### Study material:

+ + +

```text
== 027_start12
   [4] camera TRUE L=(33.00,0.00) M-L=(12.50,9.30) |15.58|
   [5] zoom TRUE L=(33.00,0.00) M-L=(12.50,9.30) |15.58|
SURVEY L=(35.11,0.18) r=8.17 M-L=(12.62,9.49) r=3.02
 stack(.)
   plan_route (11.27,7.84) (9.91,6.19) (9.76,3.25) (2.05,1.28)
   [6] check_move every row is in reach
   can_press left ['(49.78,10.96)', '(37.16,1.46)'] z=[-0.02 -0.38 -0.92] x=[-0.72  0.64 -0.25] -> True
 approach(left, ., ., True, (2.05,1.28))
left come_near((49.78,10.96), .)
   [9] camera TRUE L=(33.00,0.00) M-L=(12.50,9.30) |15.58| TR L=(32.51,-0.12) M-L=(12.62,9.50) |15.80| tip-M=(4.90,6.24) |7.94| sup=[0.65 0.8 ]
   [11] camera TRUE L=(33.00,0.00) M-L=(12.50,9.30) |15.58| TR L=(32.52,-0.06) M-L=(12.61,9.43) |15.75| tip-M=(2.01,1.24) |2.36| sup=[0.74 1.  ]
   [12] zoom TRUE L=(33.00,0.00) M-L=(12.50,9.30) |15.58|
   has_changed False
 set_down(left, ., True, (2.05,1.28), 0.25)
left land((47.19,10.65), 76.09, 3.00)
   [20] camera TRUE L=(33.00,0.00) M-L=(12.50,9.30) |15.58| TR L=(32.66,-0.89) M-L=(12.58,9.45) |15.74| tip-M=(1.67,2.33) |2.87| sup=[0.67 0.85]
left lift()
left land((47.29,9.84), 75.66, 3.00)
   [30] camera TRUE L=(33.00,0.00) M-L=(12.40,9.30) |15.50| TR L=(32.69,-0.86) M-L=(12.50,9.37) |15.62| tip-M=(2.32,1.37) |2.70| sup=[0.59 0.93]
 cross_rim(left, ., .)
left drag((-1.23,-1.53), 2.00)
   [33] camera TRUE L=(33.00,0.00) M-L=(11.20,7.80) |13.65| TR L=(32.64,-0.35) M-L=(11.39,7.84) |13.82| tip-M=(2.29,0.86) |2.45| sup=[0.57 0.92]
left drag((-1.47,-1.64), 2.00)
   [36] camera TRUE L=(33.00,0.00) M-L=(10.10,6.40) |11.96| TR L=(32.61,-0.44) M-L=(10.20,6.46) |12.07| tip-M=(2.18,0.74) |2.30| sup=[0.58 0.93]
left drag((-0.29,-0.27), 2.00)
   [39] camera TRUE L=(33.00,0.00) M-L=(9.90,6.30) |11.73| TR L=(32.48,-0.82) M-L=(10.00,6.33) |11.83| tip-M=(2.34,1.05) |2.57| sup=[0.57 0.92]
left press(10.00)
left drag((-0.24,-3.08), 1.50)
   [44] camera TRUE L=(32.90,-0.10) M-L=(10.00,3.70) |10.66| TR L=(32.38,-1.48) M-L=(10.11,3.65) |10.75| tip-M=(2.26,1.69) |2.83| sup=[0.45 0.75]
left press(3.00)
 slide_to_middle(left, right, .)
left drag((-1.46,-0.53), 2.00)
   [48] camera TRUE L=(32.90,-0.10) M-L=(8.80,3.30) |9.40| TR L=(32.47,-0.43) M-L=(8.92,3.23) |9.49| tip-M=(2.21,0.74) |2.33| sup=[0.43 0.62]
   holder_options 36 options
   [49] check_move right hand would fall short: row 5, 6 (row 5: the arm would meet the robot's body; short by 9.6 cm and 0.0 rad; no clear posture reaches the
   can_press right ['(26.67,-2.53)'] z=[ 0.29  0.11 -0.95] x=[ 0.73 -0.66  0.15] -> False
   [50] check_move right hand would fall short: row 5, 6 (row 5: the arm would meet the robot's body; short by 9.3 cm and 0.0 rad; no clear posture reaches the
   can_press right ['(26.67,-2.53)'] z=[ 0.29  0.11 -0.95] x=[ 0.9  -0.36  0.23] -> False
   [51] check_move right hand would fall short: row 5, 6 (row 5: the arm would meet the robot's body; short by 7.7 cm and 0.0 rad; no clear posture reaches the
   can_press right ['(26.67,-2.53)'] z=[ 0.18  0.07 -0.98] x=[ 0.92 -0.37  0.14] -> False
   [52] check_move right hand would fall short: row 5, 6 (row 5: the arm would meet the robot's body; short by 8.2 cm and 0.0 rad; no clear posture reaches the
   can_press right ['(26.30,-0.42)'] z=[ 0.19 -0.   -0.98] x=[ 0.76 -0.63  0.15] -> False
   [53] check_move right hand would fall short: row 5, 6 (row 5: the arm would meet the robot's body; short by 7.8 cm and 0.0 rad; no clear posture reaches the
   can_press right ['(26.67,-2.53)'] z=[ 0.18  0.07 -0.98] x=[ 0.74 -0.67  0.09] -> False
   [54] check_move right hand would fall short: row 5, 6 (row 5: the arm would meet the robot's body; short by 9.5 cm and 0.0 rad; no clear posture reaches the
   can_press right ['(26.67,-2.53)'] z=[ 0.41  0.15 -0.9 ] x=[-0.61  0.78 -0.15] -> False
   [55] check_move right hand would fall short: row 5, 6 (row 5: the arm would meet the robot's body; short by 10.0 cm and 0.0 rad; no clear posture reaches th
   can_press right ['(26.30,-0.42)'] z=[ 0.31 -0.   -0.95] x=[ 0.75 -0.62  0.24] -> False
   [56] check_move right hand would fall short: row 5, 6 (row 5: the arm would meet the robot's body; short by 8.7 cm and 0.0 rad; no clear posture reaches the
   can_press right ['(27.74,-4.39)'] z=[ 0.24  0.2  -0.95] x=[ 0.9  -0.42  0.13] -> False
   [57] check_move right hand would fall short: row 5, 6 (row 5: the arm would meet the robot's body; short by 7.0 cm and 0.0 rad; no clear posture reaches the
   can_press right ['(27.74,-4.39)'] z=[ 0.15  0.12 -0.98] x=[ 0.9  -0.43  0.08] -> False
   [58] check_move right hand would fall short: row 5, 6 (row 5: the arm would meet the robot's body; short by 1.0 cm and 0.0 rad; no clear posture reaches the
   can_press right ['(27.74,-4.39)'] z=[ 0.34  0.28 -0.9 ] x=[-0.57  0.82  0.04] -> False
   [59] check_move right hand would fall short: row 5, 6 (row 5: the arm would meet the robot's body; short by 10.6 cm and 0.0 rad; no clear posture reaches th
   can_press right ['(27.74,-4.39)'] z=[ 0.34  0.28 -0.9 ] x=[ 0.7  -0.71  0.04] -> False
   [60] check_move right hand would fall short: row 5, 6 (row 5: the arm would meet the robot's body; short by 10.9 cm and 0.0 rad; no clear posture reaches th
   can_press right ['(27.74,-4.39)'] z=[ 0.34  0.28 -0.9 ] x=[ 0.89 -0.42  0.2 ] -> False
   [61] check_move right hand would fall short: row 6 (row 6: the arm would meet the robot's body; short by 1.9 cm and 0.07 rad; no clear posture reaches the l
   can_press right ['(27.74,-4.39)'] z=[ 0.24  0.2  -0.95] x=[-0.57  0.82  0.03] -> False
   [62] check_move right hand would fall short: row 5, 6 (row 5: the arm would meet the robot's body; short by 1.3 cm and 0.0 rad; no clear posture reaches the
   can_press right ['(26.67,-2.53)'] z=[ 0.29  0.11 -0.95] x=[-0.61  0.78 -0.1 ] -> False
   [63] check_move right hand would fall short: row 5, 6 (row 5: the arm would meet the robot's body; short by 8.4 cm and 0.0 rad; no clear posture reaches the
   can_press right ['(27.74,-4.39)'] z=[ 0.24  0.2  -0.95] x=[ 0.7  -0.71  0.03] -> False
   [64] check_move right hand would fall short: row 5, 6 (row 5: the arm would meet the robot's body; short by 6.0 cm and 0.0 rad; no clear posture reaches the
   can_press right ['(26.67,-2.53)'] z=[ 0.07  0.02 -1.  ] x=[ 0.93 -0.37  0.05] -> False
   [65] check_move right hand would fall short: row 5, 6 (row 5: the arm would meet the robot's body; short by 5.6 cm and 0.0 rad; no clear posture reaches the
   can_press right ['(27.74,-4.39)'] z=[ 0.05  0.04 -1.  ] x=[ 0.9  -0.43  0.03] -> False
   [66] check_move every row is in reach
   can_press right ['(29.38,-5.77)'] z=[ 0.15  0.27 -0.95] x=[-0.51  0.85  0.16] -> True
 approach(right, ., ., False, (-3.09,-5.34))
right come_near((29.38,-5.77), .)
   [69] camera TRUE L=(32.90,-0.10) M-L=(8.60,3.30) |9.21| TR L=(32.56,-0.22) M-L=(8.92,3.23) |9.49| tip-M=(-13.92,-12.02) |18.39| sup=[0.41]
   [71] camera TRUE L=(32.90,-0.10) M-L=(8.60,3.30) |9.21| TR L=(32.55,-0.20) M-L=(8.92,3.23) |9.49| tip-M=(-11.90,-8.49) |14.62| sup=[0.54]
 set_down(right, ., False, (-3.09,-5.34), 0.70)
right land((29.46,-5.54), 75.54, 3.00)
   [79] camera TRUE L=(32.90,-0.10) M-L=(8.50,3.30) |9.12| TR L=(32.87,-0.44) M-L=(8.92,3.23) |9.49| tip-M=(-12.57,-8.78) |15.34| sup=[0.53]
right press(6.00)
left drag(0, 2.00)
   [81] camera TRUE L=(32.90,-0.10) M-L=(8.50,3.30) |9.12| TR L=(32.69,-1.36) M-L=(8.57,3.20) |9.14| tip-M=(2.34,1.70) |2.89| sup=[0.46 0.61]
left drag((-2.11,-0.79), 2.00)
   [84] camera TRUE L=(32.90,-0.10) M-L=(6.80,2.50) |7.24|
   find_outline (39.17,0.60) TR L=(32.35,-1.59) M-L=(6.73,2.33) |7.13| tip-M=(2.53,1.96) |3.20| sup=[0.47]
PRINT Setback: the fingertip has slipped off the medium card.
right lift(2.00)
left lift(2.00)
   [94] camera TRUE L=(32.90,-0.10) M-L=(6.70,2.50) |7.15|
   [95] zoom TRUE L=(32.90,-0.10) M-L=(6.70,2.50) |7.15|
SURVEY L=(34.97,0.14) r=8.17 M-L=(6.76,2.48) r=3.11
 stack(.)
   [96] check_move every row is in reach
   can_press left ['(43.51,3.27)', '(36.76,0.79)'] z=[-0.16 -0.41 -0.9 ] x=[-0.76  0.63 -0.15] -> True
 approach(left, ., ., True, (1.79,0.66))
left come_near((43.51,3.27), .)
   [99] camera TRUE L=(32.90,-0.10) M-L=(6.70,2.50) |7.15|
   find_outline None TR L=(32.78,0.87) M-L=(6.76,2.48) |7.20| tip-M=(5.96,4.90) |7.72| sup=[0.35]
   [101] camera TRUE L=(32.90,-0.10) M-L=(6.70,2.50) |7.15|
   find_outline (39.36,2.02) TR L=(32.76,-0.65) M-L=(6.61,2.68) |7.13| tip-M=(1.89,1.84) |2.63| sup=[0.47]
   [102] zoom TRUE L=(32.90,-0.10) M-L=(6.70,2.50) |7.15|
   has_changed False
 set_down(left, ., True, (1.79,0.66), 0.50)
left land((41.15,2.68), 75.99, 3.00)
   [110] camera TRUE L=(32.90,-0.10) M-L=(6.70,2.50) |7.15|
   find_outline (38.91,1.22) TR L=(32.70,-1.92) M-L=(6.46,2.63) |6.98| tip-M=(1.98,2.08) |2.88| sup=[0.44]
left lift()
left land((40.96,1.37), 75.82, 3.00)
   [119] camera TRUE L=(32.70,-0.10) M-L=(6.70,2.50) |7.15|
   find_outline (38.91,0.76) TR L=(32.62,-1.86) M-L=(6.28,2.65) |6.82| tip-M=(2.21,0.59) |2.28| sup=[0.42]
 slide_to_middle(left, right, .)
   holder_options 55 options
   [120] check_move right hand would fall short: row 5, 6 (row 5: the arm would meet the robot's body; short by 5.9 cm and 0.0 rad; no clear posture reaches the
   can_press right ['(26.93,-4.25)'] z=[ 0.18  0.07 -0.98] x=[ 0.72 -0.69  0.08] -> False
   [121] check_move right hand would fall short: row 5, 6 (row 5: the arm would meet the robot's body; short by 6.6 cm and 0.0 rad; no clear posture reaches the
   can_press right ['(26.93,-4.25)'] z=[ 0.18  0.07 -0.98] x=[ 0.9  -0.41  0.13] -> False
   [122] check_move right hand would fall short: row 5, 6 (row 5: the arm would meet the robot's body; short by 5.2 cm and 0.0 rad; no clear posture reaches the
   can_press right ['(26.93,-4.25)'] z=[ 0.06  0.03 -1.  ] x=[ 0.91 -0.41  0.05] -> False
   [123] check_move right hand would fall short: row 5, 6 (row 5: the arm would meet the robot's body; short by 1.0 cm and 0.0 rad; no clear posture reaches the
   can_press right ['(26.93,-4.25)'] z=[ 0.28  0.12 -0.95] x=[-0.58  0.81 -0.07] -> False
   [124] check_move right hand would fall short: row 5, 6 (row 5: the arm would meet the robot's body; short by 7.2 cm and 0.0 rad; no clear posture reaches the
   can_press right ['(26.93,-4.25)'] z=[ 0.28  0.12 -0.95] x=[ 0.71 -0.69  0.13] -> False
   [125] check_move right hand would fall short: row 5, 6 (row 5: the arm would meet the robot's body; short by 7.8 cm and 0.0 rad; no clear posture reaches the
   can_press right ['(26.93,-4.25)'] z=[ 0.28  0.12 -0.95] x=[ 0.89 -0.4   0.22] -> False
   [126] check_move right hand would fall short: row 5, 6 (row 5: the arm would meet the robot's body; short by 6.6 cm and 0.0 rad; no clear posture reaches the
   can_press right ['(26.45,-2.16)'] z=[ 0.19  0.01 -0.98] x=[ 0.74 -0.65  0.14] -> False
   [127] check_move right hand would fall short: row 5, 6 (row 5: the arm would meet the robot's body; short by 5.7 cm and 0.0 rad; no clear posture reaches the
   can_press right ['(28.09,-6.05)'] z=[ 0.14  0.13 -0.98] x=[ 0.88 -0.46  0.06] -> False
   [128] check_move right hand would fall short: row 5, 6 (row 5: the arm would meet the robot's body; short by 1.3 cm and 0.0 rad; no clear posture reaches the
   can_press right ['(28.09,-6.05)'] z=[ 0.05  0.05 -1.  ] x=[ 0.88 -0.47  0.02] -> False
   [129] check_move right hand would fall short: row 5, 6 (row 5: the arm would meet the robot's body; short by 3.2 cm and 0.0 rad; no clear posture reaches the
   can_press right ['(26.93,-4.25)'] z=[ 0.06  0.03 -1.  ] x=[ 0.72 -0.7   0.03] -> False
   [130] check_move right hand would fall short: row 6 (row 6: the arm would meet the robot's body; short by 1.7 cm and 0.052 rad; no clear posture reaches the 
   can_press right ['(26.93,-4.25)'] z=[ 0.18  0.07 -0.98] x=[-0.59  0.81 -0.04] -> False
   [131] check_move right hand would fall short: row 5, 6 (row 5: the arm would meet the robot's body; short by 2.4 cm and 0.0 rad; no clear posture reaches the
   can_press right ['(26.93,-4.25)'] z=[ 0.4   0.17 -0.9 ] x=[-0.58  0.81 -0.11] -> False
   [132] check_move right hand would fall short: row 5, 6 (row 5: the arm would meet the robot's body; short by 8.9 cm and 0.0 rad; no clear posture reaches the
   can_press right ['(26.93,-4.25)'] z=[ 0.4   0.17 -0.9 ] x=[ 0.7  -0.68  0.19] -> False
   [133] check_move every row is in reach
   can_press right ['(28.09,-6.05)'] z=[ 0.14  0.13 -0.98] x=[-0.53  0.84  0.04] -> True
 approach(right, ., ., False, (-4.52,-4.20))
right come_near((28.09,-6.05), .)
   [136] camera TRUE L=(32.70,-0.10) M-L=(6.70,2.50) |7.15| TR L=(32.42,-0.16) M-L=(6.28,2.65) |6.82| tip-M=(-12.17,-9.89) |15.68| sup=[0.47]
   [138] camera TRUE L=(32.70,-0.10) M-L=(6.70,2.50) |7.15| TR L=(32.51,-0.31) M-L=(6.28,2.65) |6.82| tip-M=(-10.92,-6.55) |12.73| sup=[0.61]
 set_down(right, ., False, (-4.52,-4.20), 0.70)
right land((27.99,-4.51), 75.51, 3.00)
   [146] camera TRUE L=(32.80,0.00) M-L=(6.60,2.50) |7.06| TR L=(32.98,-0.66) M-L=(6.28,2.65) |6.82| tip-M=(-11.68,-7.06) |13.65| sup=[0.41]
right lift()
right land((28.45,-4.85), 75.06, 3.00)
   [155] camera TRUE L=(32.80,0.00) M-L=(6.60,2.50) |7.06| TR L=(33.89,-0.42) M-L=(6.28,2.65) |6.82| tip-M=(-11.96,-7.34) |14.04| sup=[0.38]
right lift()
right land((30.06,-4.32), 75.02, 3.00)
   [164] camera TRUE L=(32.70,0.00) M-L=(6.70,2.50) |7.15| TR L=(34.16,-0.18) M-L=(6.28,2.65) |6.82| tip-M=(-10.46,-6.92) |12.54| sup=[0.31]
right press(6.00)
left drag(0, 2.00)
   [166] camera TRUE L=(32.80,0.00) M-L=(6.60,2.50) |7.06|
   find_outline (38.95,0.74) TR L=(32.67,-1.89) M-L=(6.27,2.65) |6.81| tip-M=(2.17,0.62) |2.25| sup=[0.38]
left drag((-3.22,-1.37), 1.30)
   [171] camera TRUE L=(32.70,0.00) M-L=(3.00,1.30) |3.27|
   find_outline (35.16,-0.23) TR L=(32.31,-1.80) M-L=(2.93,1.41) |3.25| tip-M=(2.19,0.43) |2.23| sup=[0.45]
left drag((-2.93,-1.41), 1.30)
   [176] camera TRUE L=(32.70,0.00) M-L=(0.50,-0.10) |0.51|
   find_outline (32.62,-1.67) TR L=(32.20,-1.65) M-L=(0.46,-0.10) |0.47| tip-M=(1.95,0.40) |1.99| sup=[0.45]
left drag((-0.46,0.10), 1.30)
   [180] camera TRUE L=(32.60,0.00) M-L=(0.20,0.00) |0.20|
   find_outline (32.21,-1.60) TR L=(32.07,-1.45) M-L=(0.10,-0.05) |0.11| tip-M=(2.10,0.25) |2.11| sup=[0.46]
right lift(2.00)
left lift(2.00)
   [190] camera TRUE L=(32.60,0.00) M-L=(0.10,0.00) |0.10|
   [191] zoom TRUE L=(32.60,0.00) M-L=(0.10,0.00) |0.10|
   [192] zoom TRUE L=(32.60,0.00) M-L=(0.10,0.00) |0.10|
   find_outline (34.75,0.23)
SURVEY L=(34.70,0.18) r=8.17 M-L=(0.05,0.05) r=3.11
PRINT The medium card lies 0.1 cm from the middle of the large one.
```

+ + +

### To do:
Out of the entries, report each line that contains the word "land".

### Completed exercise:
left land((47.19,10.65), 76.09, 3.00)
left land((47.29,9.84), 75.66, 3.00)
right land((29.46,-5.54), 75.54, 3.00)
left land((41.15,2.68), 75.99, 3.00)
left land((40.96,1.37), 75.82, 3.00)
right land((27.99,-4.51), 75.51, 3.00)
right land((28.45,-4.85), 75.06, 3.00)
right land((30.06,-4.32), 75.02, 3.00)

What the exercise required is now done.